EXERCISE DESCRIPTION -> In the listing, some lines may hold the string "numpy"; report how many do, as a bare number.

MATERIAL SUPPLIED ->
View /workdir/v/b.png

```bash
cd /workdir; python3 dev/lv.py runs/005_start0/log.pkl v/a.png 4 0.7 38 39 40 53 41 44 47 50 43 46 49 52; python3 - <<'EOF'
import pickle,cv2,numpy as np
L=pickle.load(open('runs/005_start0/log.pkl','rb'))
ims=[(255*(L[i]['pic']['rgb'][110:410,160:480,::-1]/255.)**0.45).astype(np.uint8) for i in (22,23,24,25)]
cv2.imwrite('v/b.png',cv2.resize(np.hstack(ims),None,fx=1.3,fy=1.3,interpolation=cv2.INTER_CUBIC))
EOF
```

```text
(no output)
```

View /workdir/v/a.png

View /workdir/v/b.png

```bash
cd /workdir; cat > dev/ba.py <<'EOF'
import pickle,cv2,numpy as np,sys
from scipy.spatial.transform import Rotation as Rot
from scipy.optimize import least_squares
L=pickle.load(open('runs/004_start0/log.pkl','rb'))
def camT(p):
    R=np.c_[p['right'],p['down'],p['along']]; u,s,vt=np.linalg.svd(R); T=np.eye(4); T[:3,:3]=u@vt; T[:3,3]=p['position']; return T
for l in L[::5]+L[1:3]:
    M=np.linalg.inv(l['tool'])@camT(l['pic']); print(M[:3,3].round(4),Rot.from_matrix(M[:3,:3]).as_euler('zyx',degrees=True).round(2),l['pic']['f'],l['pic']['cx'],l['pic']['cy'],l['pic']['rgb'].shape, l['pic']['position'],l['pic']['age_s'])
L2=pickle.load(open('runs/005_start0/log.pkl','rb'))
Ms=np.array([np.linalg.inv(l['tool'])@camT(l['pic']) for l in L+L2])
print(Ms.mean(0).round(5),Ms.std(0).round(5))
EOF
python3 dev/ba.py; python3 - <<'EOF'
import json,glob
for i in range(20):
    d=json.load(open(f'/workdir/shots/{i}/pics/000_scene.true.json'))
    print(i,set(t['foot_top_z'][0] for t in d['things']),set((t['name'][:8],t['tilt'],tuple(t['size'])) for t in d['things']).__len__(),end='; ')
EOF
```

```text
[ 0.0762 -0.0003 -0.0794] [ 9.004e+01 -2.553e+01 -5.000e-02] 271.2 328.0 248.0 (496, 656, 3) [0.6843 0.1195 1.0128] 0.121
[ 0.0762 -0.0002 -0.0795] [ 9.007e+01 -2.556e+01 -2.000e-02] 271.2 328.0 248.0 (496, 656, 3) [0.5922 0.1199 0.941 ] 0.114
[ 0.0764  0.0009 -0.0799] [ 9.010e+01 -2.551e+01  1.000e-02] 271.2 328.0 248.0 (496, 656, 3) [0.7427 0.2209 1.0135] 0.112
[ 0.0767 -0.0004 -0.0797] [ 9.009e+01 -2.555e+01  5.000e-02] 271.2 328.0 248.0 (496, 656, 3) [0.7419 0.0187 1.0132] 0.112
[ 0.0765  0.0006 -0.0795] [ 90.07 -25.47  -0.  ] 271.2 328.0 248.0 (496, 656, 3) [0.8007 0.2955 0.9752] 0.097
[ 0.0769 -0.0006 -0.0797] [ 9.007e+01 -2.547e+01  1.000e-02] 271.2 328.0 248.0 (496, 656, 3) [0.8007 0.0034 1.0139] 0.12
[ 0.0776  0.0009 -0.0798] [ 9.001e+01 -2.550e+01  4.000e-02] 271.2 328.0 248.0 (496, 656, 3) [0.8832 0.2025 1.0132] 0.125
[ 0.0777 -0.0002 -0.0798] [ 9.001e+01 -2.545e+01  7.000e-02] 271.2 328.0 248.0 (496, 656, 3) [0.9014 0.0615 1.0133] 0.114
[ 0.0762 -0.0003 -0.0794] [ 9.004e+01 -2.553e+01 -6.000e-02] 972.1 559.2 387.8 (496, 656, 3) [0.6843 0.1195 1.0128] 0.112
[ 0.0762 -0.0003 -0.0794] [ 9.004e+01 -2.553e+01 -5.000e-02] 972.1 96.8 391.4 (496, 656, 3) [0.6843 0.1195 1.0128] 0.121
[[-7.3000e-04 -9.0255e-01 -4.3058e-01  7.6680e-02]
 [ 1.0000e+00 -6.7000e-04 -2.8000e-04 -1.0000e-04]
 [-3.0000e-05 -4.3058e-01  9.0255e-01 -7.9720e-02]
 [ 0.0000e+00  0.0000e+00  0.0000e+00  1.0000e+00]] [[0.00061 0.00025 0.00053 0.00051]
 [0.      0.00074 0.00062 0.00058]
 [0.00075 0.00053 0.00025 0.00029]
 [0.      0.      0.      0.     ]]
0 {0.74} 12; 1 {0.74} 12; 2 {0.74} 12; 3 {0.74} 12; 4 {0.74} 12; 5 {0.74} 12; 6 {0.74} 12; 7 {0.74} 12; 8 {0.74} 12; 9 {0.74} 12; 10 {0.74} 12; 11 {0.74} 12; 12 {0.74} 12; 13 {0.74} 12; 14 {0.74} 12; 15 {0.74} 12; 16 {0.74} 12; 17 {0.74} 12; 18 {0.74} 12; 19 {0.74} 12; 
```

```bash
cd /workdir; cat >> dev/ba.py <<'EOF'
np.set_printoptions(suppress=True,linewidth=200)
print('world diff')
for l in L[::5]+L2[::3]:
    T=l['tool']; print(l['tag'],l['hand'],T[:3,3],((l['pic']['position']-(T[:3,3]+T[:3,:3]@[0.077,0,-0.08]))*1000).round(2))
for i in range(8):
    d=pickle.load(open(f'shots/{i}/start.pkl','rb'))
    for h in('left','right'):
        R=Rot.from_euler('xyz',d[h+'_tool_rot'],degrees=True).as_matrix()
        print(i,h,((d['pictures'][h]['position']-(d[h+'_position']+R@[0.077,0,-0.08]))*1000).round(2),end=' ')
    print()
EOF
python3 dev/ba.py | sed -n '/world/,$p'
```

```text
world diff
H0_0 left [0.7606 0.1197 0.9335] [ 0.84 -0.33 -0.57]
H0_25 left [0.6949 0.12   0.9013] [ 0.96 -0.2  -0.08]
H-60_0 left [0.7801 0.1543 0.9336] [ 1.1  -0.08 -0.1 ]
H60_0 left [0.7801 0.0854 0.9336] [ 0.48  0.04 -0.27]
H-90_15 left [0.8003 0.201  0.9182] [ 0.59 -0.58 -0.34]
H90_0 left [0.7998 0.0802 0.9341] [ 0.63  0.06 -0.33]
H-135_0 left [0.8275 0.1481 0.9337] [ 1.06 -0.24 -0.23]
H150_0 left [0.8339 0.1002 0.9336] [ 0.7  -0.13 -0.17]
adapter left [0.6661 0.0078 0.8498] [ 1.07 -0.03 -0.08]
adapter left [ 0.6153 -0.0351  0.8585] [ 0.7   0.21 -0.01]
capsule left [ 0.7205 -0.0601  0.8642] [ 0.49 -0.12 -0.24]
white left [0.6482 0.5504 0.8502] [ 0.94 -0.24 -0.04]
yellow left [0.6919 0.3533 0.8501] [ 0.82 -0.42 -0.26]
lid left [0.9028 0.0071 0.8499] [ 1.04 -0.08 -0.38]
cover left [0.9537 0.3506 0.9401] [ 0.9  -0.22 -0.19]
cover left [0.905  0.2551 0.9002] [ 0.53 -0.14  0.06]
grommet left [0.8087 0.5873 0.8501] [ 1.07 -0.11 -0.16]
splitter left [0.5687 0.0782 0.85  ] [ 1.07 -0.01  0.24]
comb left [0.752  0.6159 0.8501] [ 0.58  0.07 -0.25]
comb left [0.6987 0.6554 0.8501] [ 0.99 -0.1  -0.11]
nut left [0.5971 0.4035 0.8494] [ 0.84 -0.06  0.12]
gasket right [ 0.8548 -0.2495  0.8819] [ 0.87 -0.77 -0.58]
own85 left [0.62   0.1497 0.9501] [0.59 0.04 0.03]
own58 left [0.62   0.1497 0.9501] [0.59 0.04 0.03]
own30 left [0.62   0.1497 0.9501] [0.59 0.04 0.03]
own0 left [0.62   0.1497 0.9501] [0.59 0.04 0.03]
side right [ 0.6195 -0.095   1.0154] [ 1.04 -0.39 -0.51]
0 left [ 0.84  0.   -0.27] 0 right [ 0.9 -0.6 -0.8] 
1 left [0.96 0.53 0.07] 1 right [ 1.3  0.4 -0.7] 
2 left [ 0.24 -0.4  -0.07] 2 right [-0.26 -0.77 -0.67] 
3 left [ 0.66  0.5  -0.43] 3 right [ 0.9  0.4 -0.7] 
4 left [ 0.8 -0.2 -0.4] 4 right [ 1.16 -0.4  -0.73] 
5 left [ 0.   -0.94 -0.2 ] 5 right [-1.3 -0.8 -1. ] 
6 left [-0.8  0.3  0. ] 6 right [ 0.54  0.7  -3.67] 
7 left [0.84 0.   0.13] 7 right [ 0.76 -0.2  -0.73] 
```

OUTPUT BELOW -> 2